Das nunmehr bekämpfte Erkenntnis hinwieder betrifft ausschließlich nach dem 18. März 2014, insbesondere am 23. Mai 2014 begangene Disziplinarvergehen (Erkenntnisseite 3 ff, 6, in Verbindung mit dem zur Verdeutlichung [ Lendl , WK‑StPO § 260 Rz 8; Ratz , WK‑StPO § 281 Rz 580] heranzuziehenden Referat der entscheidenden Tatsachen [§ 260 Abs 1 Z 1 StPO]).
Damit erweist sich aber auch die auf § 281 Abs 1 Z 11 (erster Fall) StPO gestützte Sanktionsrüge, mit welcher eine Bedachtnahme nach § 31 StGB angestrebt wird, als unberechtigt, weil über den nun entschiedenen (nach dem Erkenntnis der Tiroler Rechtsanwaltskammer vom 18. März 2014, AZ D 12‑27, 1 DV 13‑07, liegenden) Sachverhalt nicht bereits im (erstinstanzlichen) Vorerkenntnis entschieden werden hätte können ( Ratz , in WK 2 StGB § 31 Rz 2 ff).
Infolge der vom Disziplinarbeschuldigten nicht bestrittenen Kenntnis von der Vorentscheidung und seiner jeweiligen Vertretungshandlungen bestehen auch unter dem Blickpunkt einer Schuldberufung keine Bedenken gegen die logisch und empirisch einwandfreie Beweiswürdigung des Disziplinarrats.
Entgegen der auf eine Erhöhung der Strafe antragenden Berufung des Kammeranwalts und der (impliziten) Berufung des Disziplinarbeschuldigten wegen Strafe sah sich der Oberste Gerichtshof auch zu keiner Änderung der Sanktion bestimmt:
Als erschwerend fällt eine disziplinarrechtliche Vorverurteilung und der (äußerst) rasche spezifisch einschlägige Rückfall nach (noch nicht rechtskräftiger) weiterer Vorverurteilung vom 18. März 2014 ins Gewicht, während dem Disziplinarbeschuldigten sein Tatsachengeständnis als mildernd anzurechnen ist.
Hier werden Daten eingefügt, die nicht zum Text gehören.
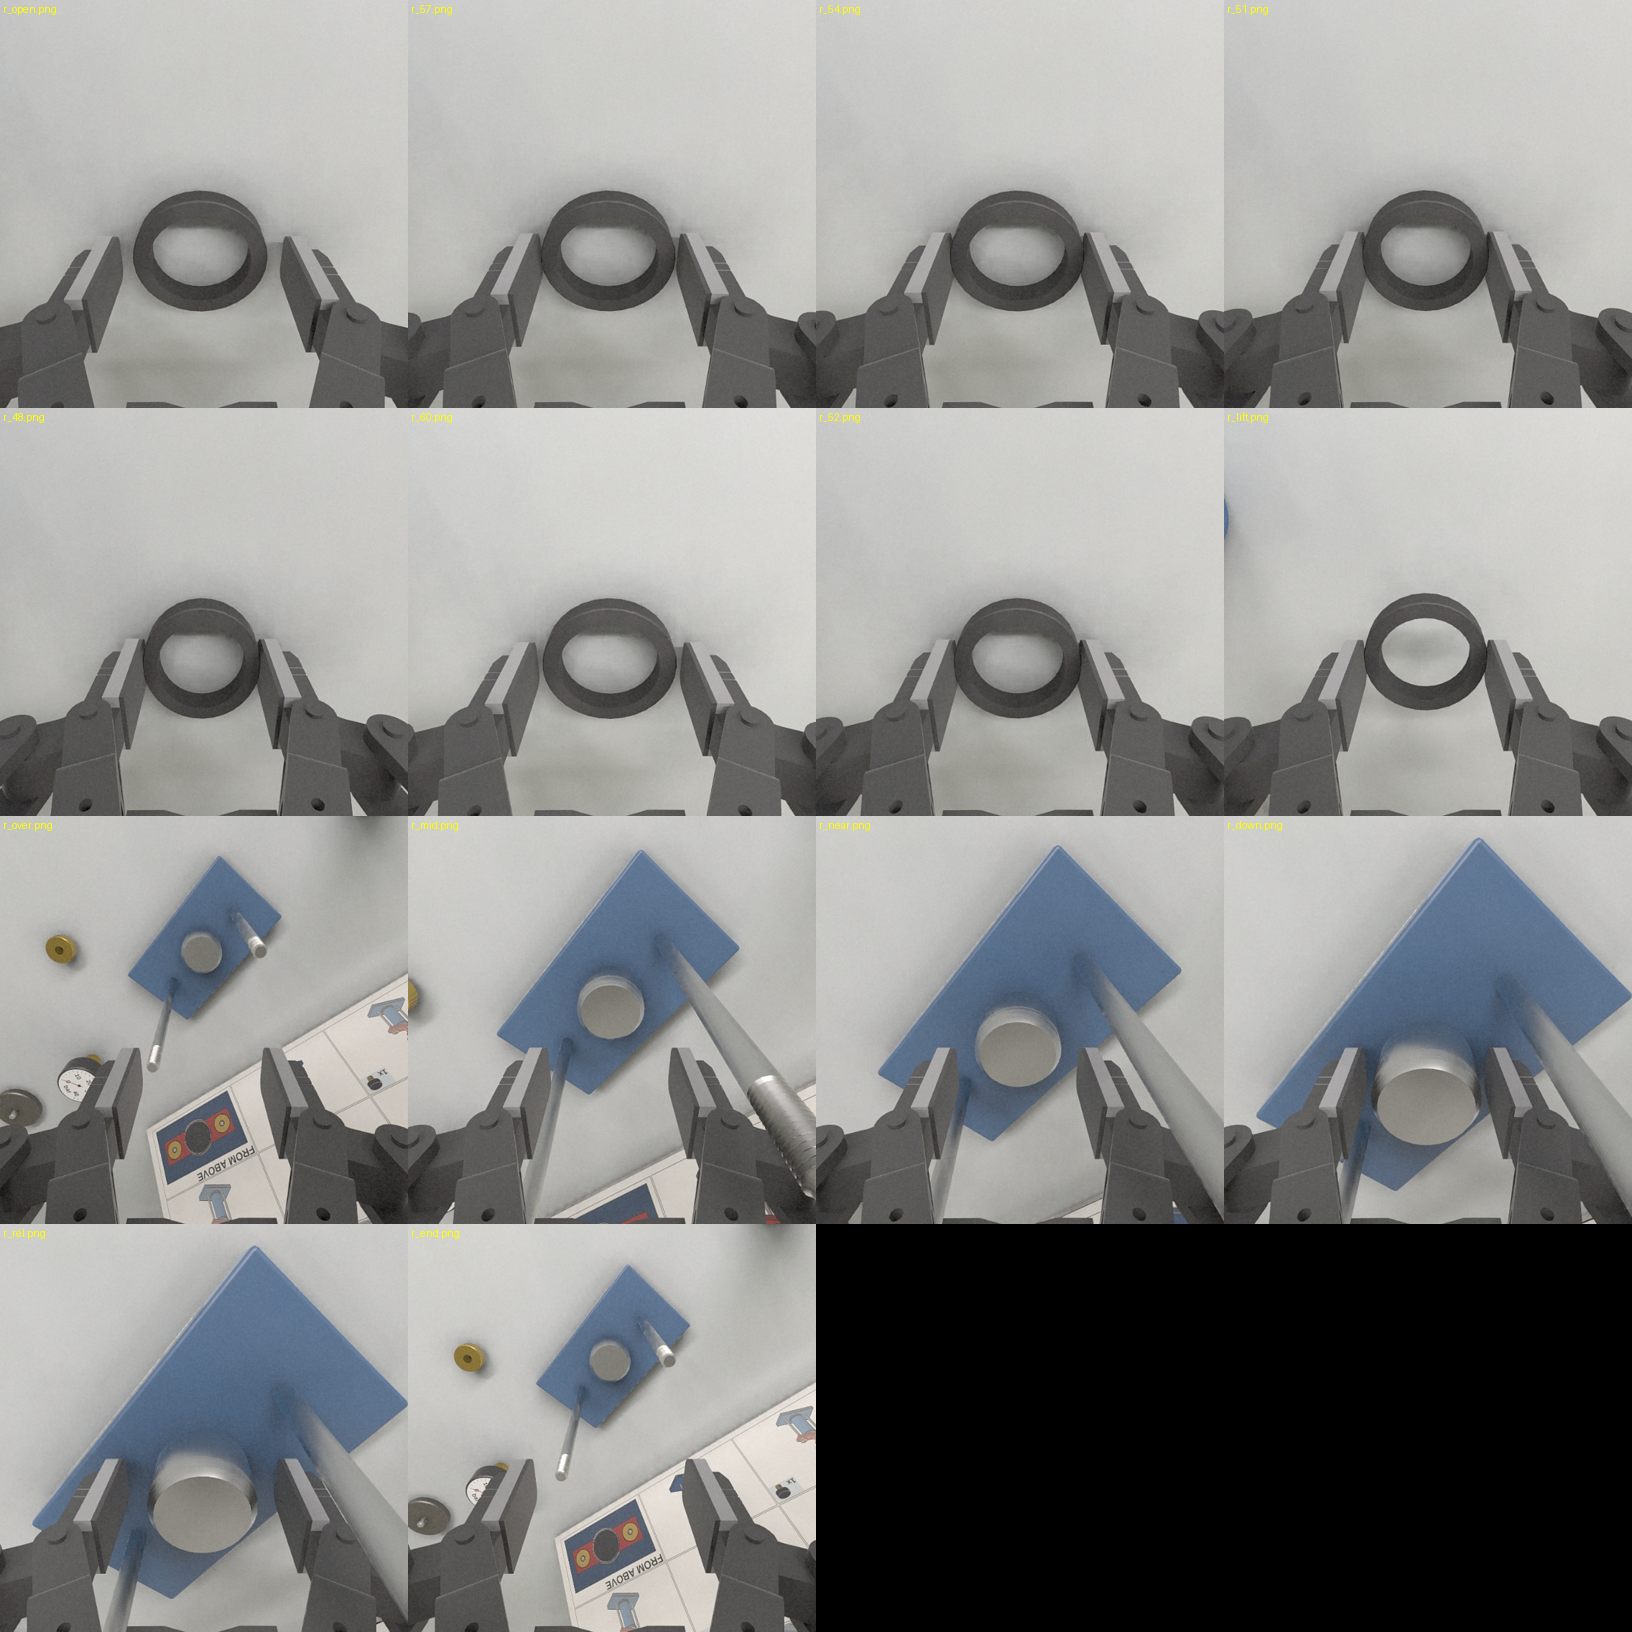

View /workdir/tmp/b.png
Das völlige Ignorieren einer sei es auch bekämpften Entscheidung eines Disziplinarsenats stellt ein schwerwiegendes Fehlverhalten dar, das ‑ wie der Disziplinarrat zutreffend ausführt ‑ auch bei geringer Publizität Ehre oder Ansehen des Standes beträchtlich verletzt, ist doch auch schon jeder Anschein einer Doppelvertretung zu vermeiden.
Relativiert wird dieser Vorwurf allerdings dadurch, dass der Disziplinarbeschuldigte für einen betagten Klienten in erster Instanz mit einer üblicherweise nicht gerade besonders aussichtsreichen Klage auf Anfechtung eines Übergabsvertrags im Bezug auf beträchtliches Vermögen durchgedrungen war und ein Anwaltswechsel nach Abänderung der Entscheidung durch das Oberlandesgericht vor Einbringung einer außerordentlichen Revision für die vertretene Partei wohl einen beträchtlichen weiteren Aufwand mit sich gebracht hätte.
Unter Abwägung dieser Gründe und unter Berücksichtigung der durchschnittlichen Einkommens‑ und Vermögensverhältnisse eines Rechtsanwalts erweist sich die vom Disziplinarrat gefundene Sanktion als dem Unrecht der Tat und der Schuld des Täters angemessen.
Die Kostenentscheidung gründet auf § 54 Abs 5 DSt.